Thopha emmotti

Scientific classification
- Kingdom: Animalia
- Phylum: Arthropoda
- Clade: Pancrustacea
- Class: Insecta
- Order: Hemiptera
- Suborder: Auchenorrhyncha
- Family: Cicadidae
- Genus: Thopha
- Species: T. emmotti
- Binomial name: Thopha emmotti Moulds, 2001

= Thopha emmotti =

- Genus: Thopha
- Species: emmotti
- Authority: Moulds, 2001

Species of cicada

Thopha emmotti, also known as the desert double drummer, is a species of cicada in the true cicada family. It is endemic to Australia. It was described in 2001 by Australian entomologist Maxwell Sydney Moulds.

==Description==
The length of the forewing is 47–64 mm.

==Distribution and habitat==
The species occurs in Central West Queensland, from Blackall westwards to the Boulia district.
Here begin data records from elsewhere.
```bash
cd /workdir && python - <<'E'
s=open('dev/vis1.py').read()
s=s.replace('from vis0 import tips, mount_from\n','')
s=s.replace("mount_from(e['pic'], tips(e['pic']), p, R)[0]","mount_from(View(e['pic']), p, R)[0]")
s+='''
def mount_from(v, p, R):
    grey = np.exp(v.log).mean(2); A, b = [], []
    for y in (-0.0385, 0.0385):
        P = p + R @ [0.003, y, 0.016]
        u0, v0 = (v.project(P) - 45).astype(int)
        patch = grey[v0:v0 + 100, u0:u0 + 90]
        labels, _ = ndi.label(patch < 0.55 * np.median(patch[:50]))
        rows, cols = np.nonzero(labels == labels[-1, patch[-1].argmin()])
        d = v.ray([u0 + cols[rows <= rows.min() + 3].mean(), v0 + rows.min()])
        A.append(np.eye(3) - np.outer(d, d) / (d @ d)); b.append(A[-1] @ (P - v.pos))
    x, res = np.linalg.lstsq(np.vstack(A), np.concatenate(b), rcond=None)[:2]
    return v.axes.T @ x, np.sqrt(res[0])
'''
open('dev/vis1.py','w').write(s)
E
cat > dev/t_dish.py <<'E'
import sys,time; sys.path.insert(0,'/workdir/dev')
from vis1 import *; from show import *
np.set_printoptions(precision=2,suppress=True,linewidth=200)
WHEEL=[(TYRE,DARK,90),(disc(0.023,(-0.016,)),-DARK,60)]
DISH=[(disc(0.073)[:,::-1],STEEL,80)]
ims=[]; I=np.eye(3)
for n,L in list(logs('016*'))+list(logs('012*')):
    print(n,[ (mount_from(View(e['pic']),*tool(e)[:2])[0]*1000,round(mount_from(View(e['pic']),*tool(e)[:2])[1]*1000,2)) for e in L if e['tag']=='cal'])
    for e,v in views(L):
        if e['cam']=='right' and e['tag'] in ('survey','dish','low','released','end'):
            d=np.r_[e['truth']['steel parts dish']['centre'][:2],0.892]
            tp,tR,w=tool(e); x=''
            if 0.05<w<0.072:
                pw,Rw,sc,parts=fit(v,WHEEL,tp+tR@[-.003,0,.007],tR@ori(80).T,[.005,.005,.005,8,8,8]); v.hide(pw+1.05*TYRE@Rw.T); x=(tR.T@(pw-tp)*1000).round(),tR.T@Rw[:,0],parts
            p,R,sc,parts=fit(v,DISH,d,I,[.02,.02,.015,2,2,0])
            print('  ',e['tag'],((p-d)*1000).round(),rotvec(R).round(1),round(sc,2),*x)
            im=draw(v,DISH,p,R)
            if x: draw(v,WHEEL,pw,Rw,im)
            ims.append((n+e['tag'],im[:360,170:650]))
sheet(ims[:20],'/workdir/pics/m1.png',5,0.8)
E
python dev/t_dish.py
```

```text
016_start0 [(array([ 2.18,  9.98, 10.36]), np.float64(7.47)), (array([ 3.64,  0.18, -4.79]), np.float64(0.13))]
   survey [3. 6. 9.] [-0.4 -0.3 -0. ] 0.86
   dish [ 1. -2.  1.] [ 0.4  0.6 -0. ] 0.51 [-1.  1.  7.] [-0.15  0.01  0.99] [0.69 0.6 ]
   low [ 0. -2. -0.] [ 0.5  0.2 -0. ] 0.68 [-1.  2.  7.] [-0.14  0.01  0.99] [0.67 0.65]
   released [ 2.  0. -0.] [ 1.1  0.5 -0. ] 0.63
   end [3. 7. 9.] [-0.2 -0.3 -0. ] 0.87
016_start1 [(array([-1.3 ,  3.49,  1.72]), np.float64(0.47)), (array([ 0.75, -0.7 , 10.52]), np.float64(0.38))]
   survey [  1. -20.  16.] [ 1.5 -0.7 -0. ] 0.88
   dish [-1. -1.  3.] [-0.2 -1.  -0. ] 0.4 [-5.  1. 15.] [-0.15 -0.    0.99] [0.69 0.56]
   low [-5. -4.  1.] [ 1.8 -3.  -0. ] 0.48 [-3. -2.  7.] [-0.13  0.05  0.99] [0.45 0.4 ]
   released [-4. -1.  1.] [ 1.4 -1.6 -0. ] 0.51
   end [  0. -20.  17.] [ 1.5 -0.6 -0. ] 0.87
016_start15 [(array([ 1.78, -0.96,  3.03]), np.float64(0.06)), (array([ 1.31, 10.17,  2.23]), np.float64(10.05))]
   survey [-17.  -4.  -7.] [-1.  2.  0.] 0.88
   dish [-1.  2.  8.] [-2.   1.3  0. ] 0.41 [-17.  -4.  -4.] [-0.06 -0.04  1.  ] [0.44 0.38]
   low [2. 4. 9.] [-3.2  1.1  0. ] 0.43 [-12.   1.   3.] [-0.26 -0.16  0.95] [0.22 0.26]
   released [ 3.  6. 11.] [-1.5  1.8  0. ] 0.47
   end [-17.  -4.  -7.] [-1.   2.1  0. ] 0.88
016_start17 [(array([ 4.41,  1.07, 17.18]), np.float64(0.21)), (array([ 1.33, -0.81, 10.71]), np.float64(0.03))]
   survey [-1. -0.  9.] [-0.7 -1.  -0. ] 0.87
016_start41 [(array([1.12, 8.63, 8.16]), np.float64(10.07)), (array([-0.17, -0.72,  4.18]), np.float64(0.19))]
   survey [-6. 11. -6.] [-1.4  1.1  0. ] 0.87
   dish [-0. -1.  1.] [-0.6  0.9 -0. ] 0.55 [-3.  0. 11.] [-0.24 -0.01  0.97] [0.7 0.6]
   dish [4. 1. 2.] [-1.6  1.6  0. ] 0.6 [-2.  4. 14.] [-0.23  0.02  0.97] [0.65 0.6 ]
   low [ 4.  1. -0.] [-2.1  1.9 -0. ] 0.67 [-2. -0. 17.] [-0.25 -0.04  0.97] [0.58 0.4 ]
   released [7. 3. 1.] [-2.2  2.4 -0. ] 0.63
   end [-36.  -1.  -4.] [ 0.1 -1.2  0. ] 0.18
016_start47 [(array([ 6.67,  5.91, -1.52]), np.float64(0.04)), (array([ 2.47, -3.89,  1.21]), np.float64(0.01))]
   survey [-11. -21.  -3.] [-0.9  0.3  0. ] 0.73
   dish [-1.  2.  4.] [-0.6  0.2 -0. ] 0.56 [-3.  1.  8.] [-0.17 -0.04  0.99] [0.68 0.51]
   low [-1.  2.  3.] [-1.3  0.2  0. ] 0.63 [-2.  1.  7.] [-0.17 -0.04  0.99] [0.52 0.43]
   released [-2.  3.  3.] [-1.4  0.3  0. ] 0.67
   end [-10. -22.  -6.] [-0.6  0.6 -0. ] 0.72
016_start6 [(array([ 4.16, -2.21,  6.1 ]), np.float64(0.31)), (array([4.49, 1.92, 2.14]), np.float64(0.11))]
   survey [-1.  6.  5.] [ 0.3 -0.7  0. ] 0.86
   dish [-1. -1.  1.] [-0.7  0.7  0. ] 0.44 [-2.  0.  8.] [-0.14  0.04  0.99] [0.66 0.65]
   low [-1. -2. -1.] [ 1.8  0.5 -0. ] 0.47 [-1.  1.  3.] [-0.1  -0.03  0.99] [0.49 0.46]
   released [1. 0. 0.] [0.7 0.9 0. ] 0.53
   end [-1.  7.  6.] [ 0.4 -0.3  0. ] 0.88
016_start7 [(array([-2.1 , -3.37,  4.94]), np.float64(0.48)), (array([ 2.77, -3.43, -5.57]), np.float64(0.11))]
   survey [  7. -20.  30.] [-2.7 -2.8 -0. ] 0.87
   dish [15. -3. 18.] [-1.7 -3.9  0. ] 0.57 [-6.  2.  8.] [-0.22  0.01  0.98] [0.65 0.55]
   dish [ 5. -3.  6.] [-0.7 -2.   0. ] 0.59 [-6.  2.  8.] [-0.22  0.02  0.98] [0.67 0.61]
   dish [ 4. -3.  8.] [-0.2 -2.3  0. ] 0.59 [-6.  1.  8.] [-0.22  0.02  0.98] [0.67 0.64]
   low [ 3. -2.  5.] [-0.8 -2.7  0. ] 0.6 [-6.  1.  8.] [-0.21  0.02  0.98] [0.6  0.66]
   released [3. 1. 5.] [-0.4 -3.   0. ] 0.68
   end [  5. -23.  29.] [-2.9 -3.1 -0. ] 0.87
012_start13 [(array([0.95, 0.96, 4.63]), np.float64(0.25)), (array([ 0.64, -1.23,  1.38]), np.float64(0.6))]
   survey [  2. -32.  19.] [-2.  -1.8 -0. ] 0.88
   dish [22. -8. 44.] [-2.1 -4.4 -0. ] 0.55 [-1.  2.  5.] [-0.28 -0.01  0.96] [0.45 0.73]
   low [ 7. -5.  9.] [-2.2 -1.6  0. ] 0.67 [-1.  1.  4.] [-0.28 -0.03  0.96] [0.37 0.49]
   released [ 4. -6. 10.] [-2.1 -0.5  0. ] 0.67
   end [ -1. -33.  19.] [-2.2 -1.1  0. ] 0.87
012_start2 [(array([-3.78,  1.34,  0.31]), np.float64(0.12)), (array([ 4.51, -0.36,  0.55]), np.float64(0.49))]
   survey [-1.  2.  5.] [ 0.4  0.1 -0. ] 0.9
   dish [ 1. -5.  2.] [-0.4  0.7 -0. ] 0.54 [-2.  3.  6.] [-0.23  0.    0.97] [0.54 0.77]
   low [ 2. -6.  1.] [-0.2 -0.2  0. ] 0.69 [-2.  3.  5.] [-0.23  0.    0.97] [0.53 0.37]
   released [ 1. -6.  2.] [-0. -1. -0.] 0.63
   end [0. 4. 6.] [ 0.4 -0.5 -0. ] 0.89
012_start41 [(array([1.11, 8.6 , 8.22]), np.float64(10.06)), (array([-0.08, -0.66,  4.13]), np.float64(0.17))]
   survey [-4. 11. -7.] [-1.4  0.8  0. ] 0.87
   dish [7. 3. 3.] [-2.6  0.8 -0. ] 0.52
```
The holotype was collected at a Westerton Station rockhole. The associated habitat is low, open eucalypt and mulga woodland. Favoured trees include Eucalyptus thozetiana, E. papuana, and E. terminalis, often growing on rocky outcrops or beside watercourses.

==Behaviour==
Adults have been heard from December to February, clinging to the main trunks and upper branches of eucalypts, uttering loud, electric, whining calls.